Dorita Lerner fue madre diez veces en veinte años y, por si fuera poco, perdió dos embarazos en aquellas dos décadas. Era la mujer que vivía embarazada. A los pocos meses de dar a luz, ya estaba de nuevo embarazada. Algunos en su familia se burlaban de ella, se reían de que estuviese casi siempre embarazada, veían con desdén su devoción religiosa, la llamaban La Beata, La Beatita. Pero Dorita ignoraba aquellas bromas crueles que hacían a sus expensas, y era feliz, infinitamente feliz, recibiendo a todos los hijos que, a sus ojos, Dios, su Padre Celestial, le había enviado, y estaba segura de que aquella era su misión en la vida, recibir a cuantos hijos la Providencia le concediese.
Poco después de cumplir setenta años, el esposo de Dorita, James Barclays, murió de cáncer. Dorita perdió al gran amor de su vida. Pero, en rigor, el gran amor de su vida, por encima de su esposo James, era Dios, Nuestro Señor, y por eso ella se repuso pronto de la honda tristeza que la afligió y no dudó de que su marido estaba ahora en un lugar mejor. Guardó luto tres meses, contrató a los mejores pintores para que hicieran retratos de su esposo fallecido y repartió las armas de su marido entre sus hijos.
Unos años después, el hermano de Dorita, Bobby Lerner, empresario minero, falleció de cáncer. Dorita lo acompañó al pie de su cama, lo ayudó a morir. En agradecimiento, Bobby dejó a Dorita, a quien llamaba La condesa de Miraflores, una parte de su fortuna. Dorita no cambió su estilo de vida: siguió viviendo en la casona de Miraflores, usando autos nada pretenciosos, visitando la iglesia del barrio, siendo atenta, generosa y maternal con su personal doméstico. Ahora Dorita tenía el tiempo y los recursos para dedicarse a la filantropía, a obras de caridad, a socorrer a los pobres. Nada la hacía más feliz que poner un pan y una sonrisa en la boca de una persona pobre, con hambre, desdichada.

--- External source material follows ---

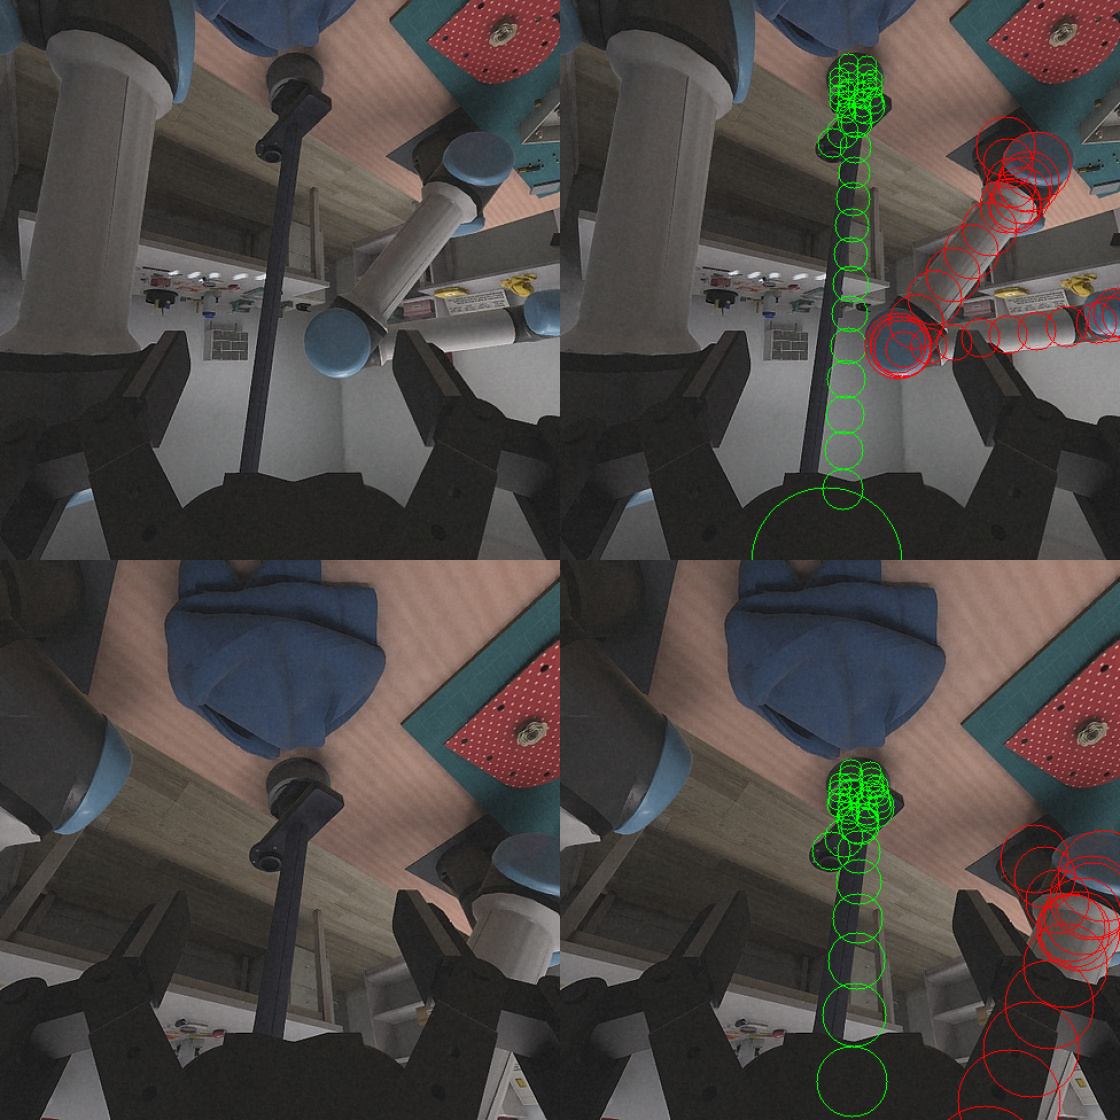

El día en que Dorita cumplía ochenta años, su hijo mayor, Jimmy, la llamó por teléfono, le dijo cuánto la quería y le preguntó qué podía regalarle.
-No se te ocurra regalarme una joya o un reloj -le dijo Dorita, en tono risueño-. El mejor regalo que puedes hacerme es este: cuando levanten la cuarentena, me compras un pasaje en el vuelo que sale a las seis de la mañana y me invitas dos semanas a tu casa. ¡Pero no se te ocurra mandarme a un hotel! Quiero quedarme en tu casa. Quiero acompañarte todas las noches a ver tu programa en el estudio. ¿Crees que será posible?
Jimmy Barclays le ha prometido a su madre que, tan pronto como reabran el aeropuerto, le enviará el boleto aéreo, en el vuelo saliendo a las seis de la mañana. Enseguida le ha preguntado:
¿No tienes miedo al coronavirus, mamá?
-No, mi amor -ha dicho, imperturbable, la condesa de Miraflores-. Dios me llevará a su regazo cuando sea el momento de partir.